Voir Miriam Regev, la tonitruante et très nationaliste ministre de la culture Israélienne, contrainte d'adouber Synonymes après son triomphe au festival de Berlin relève d'une belle ironie tragique. Attaché au parcours cabossé de Yoav, un soldat exilé à Paris et révulsé tout à la fois par son pays natal et sa langue maternelle, le dernier film de Nadav Lapid n'est pas tendre avec l'identité israélienne. Il n'est pas non plus aussi frondeur qu'on aurait pu le croire ou l'espérer : le spectateur, un peu désarçonné, ne saura rien des raisons de ce rejet viscéral des racines du protagoniste.
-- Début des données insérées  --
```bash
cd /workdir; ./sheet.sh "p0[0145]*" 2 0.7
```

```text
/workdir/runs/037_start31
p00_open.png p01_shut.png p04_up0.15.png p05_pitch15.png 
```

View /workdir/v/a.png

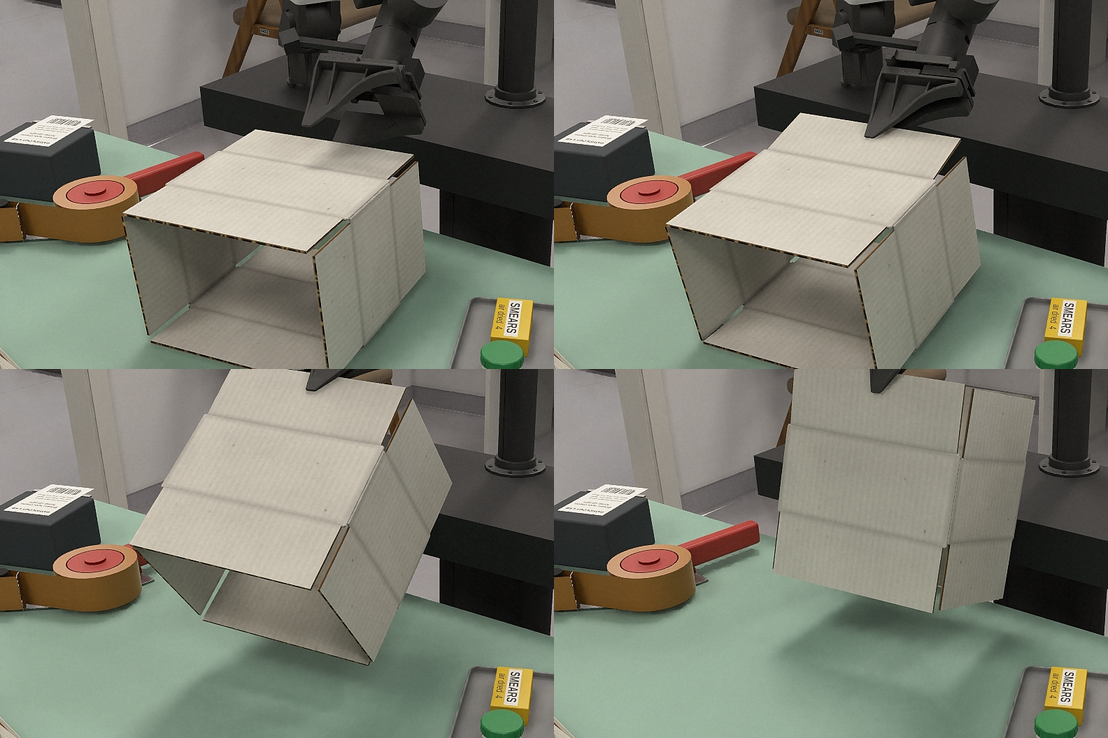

Il doit se contenter d'un enchaînement de vignettes chic et choc, qui analysent avec pertinence la construction et déconstruction identitaire de cet anti-héros sculptural (excellent Tom Mercier), mais qui échouent à peindre autre chose qu'un itinéraire individuel un peu absurde et mélancolique, finalement assez commun dans le cinéma français.
S'il y a bien dans Synonymes quelques tentatives de paraboles politiques, elles restent toutes cadenassées par les gros sabots de Nadav Lapid, qui n'hésite pas à mettre en scène des cours de "civisme français" atterants ou à faire chanter de vieux hymnes de l'Eurovision à des pin-ups de l'armée israélienne. C'est finalement assez peu, et les ficelles de l'humour pince-sans-rire façon Toni Erdmann (Maren Ade est ici productrice) sont un peu trop voyantes pour être complètement honnêtes. Le metteur en scène est plus à l'aise avec ses vieilles marottes : le protagoniste de Synonymes hérite non seulement du prénom du petit poète prodige de L'institutrice, mais aussi de son talent littéraire. Conteur né, il cède puis reprend ses récits, tous déclamés dans un français châtié assez drôle, au rythme de ses fluctuations identitaires. Mais là encore Nadav Lapid abandonne rapidement cette bonne piste, finalement bien plus intéressante que les méandres kafkaïens de la naturalisation administrative.
Tout Synonymes est ainsi : une bonne idée est jetée en l'air, et y reste en attendant désespérément d'être rattrapée en vol. On peut trouver certaines qualités à ce flottement délibéré, mais la mise en scène peine elle aussi à l'incarner. Foisonnante d'idée, elle donne un temps l'impression de soutenir le film avant de finir par l'écraser de tout son poids. Le choix de maintenir Yoav, personnage fuyant par excellence, en permanence au centre de l'écran y est pour beaucoup : c'est peu dire que la dernière scène, par exemple, aurait gagné à être filmée de l'autre côté de la porte. De la carrure magistrale de Tom Mercier sans cesse exhibée à sa cannibalisation permanente de l'écran, il est finalement bien compliqué d'être touché par l'effacement de Yoav, qui n'existe jamais qu'en théorie.
Synonymes se prend en plus parfois les pieds dans le tapis, la faute à des développements trop balisés, en témoigne la romance sexuelle fanée dans laquelle Nadav Lapid force Yoav et la très fade Caroline (incarnée par une Louise Chevillotte néanmoins impeccable). Ironie du sort : la tension sexuelle inexistante de ce duo de personnages est annihilée par celle, à couper au couteau, de Tom Mercier et Quentin Dolmaire. Un accident de casting dont Nadav Lapid ne sait encore une fois que faire, préférant dérouler le programme finalement assez confortable de son film faussement fou. Rien qui n'enlève à Synonymes ces nombreuses qualités, parmi lesquelles une véritable honnêteté — mais rien qui ne justifie non plus de s'emballer à son sujet.